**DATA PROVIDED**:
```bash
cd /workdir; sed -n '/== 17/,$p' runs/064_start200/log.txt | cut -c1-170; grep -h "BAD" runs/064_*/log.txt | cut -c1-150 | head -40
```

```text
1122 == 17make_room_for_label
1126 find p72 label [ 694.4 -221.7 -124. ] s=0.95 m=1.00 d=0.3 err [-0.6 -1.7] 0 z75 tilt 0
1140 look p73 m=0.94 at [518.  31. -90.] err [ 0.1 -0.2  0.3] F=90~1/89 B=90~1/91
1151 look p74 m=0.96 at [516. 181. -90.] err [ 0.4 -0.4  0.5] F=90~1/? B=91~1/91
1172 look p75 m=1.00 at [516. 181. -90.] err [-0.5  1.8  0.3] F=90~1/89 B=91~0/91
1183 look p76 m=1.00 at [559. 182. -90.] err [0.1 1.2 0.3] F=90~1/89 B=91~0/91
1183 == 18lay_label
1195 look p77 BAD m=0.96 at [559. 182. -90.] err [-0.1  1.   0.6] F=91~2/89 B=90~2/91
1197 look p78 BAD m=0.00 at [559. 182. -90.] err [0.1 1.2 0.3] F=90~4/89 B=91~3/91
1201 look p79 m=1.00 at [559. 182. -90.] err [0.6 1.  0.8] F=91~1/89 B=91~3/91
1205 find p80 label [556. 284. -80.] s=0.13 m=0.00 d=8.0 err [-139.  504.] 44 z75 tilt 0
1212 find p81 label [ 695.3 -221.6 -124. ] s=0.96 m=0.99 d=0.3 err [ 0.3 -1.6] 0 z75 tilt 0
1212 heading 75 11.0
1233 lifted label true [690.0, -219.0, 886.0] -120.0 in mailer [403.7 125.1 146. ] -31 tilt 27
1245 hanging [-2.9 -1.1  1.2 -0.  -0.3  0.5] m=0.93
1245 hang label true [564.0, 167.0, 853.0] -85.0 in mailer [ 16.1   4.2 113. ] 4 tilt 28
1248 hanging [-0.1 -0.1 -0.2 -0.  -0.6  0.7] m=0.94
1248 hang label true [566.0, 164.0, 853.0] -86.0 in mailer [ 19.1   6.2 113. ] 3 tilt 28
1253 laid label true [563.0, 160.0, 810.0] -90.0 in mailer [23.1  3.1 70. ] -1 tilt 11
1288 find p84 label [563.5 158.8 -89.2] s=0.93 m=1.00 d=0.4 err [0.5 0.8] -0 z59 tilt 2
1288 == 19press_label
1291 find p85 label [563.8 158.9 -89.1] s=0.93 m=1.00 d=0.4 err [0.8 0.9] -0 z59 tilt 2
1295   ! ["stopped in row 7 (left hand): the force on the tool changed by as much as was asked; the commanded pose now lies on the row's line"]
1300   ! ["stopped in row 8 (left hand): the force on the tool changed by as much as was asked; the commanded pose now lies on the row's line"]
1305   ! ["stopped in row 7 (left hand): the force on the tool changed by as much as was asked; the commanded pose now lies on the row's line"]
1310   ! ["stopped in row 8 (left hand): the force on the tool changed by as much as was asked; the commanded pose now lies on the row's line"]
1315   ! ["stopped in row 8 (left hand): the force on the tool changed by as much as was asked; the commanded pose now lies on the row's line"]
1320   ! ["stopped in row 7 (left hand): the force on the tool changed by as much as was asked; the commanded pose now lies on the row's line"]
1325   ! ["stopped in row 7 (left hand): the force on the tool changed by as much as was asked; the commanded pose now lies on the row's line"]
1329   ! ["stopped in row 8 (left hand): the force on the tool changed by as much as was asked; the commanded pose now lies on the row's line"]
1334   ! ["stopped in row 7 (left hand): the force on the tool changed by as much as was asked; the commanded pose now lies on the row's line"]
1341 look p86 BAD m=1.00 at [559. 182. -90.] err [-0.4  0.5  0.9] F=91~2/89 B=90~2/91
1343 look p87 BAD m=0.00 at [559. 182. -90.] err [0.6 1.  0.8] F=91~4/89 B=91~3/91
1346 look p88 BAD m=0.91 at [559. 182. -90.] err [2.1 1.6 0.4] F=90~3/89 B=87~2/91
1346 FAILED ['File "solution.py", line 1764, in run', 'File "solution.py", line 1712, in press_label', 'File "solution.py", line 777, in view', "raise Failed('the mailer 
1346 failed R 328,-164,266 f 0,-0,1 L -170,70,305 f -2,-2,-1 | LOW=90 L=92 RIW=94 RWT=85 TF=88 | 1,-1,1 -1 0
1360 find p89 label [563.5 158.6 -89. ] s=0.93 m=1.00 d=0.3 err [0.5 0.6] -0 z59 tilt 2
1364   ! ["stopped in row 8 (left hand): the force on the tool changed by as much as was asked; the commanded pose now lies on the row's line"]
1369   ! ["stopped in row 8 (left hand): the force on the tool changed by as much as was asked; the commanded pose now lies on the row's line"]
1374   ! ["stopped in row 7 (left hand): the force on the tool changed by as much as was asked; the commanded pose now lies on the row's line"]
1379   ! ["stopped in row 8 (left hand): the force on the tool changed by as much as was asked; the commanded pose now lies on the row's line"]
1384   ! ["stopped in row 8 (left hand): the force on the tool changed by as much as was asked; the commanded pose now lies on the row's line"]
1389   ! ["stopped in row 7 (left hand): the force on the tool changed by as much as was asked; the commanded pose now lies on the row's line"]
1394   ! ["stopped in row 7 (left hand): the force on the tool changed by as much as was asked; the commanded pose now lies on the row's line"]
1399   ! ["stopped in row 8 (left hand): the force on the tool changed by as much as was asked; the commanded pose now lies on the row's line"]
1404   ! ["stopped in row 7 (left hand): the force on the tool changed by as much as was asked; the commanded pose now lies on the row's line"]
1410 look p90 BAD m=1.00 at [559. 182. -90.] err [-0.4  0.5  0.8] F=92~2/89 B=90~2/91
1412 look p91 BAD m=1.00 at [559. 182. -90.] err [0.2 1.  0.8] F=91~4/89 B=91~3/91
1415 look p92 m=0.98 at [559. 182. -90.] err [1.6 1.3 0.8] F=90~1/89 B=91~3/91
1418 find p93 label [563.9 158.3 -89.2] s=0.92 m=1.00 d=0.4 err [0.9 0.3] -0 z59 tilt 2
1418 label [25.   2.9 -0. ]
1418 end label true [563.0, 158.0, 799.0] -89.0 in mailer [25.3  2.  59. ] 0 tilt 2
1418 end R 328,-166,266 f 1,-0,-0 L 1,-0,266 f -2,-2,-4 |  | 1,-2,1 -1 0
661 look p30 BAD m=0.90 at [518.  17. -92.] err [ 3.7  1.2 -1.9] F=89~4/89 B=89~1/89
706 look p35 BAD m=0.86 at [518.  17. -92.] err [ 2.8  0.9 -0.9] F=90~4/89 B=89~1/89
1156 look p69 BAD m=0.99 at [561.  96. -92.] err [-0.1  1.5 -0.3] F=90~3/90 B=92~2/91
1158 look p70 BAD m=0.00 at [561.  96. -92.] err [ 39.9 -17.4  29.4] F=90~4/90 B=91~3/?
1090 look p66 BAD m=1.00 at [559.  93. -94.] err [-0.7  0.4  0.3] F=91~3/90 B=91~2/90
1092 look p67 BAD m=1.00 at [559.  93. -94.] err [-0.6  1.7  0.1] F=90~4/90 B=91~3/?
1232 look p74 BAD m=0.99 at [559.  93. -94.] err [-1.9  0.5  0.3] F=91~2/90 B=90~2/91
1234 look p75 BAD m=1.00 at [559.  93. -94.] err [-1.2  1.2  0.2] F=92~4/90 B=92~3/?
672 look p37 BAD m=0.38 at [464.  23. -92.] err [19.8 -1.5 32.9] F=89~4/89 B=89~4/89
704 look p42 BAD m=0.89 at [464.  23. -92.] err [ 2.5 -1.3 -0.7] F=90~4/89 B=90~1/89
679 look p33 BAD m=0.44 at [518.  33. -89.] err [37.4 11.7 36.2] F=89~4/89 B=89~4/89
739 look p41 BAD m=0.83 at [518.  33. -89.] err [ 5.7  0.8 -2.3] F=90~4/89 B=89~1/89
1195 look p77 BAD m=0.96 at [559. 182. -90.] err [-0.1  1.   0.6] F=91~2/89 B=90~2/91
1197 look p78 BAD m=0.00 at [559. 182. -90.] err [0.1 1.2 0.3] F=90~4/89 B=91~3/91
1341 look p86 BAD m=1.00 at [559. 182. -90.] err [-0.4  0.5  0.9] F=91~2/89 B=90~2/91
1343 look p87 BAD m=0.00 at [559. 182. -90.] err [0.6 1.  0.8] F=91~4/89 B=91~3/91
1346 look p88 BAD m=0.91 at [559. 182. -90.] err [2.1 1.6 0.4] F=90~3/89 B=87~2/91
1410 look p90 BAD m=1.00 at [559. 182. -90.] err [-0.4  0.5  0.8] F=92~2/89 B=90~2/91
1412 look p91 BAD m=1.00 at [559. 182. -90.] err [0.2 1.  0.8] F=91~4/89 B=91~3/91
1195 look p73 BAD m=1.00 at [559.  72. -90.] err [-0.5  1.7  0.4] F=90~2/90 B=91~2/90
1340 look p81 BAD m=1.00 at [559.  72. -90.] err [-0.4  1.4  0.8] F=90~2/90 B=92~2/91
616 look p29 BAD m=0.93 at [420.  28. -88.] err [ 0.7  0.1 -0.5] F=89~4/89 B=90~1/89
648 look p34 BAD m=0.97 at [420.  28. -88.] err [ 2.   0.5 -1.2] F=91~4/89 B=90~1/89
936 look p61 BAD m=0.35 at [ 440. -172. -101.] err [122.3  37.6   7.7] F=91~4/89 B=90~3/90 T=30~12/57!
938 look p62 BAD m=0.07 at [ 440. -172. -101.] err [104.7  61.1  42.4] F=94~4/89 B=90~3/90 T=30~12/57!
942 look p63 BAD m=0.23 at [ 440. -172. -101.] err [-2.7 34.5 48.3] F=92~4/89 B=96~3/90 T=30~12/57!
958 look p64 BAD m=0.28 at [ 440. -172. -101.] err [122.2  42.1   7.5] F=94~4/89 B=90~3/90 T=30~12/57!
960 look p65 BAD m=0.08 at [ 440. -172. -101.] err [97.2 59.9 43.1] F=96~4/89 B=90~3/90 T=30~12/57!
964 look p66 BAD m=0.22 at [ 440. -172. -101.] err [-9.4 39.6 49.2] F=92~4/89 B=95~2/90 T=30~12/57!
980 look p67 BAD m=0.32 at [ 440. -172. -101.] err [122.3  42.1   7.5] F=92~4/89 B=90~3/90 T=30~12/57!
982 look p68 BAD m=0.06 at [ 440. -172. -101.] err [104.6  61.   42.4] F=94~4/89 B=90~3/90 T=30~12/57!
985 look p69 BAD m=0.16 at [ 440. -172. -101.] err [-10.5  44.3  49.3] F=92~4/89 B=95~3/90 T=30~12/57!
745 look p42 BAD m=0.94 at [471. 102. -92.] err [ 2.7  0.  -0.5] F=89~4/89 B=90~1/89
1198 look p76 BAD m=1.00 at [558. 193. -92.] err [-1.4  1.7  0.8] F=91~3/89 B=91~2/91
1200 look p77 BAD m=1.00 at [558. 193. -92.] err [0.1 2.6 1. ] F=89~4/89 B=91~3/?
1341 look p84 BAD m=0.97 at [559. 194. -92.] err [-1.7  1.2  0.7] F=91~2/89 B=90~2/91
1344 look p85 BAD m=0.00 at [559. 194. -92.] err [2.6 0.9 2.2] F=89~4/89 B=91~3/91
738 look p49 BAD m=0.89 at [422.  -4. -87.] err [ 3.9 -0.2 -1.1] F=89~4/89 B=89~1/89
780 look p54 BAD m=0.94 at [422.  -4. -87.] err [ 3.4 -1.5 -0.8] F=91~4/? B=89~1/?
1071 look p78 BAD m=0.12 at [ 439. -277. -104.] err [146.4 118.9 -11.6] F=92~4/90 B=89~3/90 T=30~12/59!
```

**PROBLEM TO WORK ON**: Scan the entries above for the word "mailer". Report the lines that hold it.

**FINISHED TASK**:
1233 lifted label true [690.0, -219.0, 886.0] -120.0 in mailer [403.7 125.1 146. ] -31 tilt 27
1245 hang label true [564.0, 167.0, 853.0] -85.0 in mailer [ 16.1   4.2 113. ] 4 tilt 28
1248 hang label true [566.0, 164.0, 853.0] -86.0 in mailer [ 19.1   6.2 113. ] 3 tilt 28
1253 laid label true [563.0, 160.0, 810.0] -90.0 in mailer [23.1  3.1 70. ] -1 tilt 11
1346 FAILED ['File "solution.py", line 1764, in run', 'File "solution.py", line 1712, in press_label', 'File "solution.py", line 777, in view', "raise Failed('the mailer 
1418 end label true [563.0, 158.0, 799.0] -89.0 in mailer [25.3  2.  59. ] 0 tilt 2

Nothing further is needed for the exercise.